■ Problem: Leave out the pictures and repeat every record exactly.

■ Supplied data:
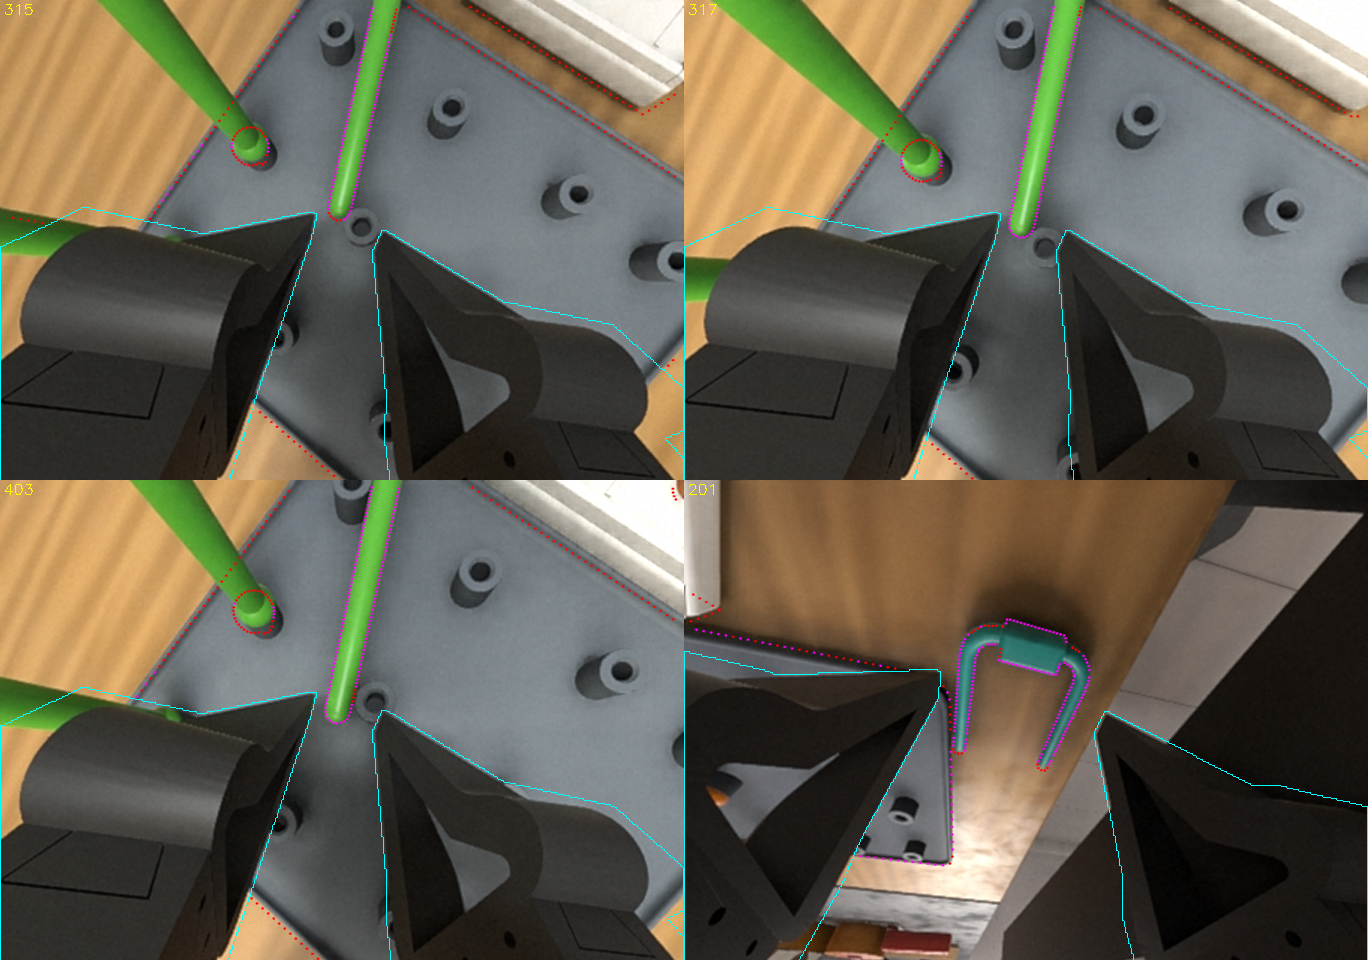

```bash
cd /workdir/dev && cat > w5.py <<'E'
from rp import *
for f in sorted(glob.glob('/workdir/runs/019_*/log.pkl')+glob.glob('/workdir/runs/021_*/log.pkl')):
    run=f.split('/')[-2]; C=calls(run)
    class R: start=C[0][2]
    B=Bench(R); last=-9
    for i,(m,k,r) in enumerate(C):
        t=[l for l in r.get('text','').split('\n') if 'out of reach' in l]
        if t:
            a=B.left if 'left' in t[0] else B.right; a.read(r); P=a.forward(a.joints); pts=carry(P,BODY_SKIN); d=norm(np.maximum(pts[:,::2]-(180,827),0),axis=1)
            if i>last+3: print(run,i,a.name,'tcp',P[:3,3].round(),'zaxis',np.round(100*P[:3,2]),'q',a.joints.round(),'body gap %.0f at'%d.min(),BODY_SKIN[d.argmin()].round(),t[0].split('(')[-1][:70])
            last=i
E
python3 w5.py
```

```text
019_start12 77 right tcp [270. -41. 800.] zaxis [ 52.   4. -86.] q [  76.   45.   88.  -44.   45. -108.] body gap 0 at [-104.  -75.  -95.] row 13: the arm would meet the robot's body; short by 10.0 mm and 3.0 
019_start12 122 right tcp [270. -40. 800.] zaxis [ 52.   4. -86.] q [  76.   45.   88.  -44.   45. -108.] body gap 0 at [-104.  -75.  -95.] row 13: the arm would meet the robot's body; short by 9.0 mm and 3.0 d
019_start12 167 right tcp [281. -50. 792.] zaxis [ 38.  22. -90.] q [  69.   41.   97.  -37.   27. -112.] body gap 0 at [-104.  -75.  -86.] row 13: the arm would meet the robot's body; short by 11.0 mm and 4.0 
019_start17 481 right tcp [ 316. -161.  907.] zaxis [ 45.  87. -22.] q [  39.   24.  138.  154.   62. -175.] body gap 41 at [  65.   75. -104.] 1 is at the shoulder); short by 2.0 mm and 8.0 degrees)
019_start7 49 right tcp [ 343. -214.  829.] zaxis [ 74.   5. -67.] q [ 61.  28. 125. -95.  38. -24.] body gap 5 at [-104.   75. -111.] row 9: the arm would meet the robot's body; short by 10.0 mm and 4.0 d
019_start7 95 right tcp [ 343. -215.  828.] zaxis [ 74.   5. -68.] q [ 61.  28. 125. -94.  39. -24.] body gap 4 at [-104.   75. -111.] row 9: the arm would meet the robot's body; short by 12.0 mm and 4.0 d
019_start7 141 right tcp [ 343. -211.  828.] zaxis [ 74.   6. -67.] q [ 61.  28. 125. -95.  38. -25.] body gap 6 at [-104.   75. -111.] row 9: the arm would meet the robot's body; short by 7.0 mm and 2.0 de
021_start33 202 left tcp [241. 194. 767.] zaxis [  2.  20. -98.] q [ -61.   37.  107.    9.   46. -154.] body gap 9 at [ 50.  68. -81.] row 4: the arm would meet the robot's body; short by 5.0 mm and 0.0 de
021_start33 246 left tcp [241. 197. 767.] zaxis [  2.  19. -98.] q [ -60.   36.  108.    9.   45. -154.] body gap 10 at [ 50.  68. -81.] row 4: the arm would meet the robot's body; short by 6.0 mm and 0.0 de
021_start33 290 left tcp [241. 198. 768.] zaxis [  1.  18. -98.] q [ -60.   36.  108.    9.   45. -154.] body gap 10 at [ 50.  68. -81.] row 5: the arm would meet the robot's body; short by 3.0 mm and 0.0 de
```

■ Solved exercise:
```bash
cd /workdir/dev && cat > w5.py <<'E'
from rp import *
for f in sorted(glob.glob('/workdir/runs/019_*/log.pkl')+glob.glob('/workdir/runs/021_*/log.pkl')):
    run=f.split('/')[-2]; C=calls(run)
    class R: start=C[0][2]
    B=Bench(R); last=-9
    for i,(m,k,r) in enumerate(C):
        t=[l for l in r.get('text','').split('\n') if 'out of reach' in l]
        if t:
            a=B.left if 'left' in t[0] else B.right; a.read(r); P=a.forward(a.joints); pts=carry(P,BODY_SKIN); d=norm(np.maximum(pts[:,::2]-(180,827),0),axis=1)
            if i>last+3: print(run,i,a.name,'tcp',P[:3,3].round(),'zaxis',np.round(100*P[:3,2]),'q',a.joints.round(),'body gap %.0f at'%d.min(),BODY_SKIN[d.argmin()].round(),t[0].split('(')[-1][:70])
            last=i
E
python3 w5.py
```

```text
019_start12 77 right tcp [270. -41. 800.] zaxis [ 52.   4. -86.] q [  76.   45.   88.  -44.   45. -108.] body gap 0 at [-104.  -75.  -95.] row 13: the arm would meet the robot's body; short by 10.0 mm and 3.0 
019_start12 122 right tcp [270. -40. 800.] zaxis [ 52.   4. -86.] q [  76.   45.   88.  -44.   45. -108.] body gap 0 at [-104.  -75.  -95.] row 13: the arm would meet the robot's body; short by 9.0 mm and 3.0 d
019_start12 167 right tcp [281. -50. 792.] zaxis [ 38.  22. -90.] q [  69.   41.   97.  -37.   27. -112.] body gap 0 at [-104.  -75.  -86.] row 13: the arm would meet the robot's body; short by 11.0 mm and 4.0 
019_start17 481 right tcp [ 316. -161.  907.] zaxis [ 45.  87. -22.] q [  39.   24.  138.  154.   62. -175.] body gap 41 at [  65.   75. -104.] 1 is at the shoulder); short by 2.0 mm and 8.0 degrees)
019_start7 49 right tcp [ 343. -214.  829.] zaxis [ 74.   5. -67.] q [ 61.  28. 125. -95.  38. -24.] body gap 5 at [-104.   75. -111.] row 9: the arm would meet the robot's body; short by 10.0 mm and 4.0 d
019_start7 95 right tcp [ 343. -215.  828.] zaxis [ 74.   5. -68.] q [ 61.  28. 125. -94.  39. -24.] body gap 4 at [-104.   75. -111.] row 9: the arm would meet the robot's body; short by 12.0 mm and 4.0 d
019_start7 141 right tcp [ 343. -211.  828.] zaxis [ 74.   6. -67.] q [ 61.  28. 125. -95.  38. -25.] body gap 6 at [-104.   75. -111.] row 9: the arm would meet the robot's body; short by 7.0 mm and 2.0 de
021_start33 202 left tcp [241. 194. 767.] zaxis [  2.  20. -98.] q [ -61.   37.  107.    9.   46. -154.] body gap 9 at [ 50.  68. -81.] row 4: the arm would meet the robot's body; short by 5.0 mm and 0.0 de
021_start33 246 left tcp [241. 197. 767.] zaxis [  2.  19. -98.] q [ -60.   36.  108.    9.   45. -154.] body gap 10 at [ 50.  68. -81.] row 4: the arm would meet the robot's body; short by 6.0 mm and 0.0 de
021_start33 290 left tcp [241. 198. 768.] zaxis [  1.  18. -98.] q [ -60.   36.  108.    9.   45. -154.] body gap 10 at [ 50.  68. -81.] row 5: the arm would meet the robot's body; short by 3.0 mm and 0.0 de
```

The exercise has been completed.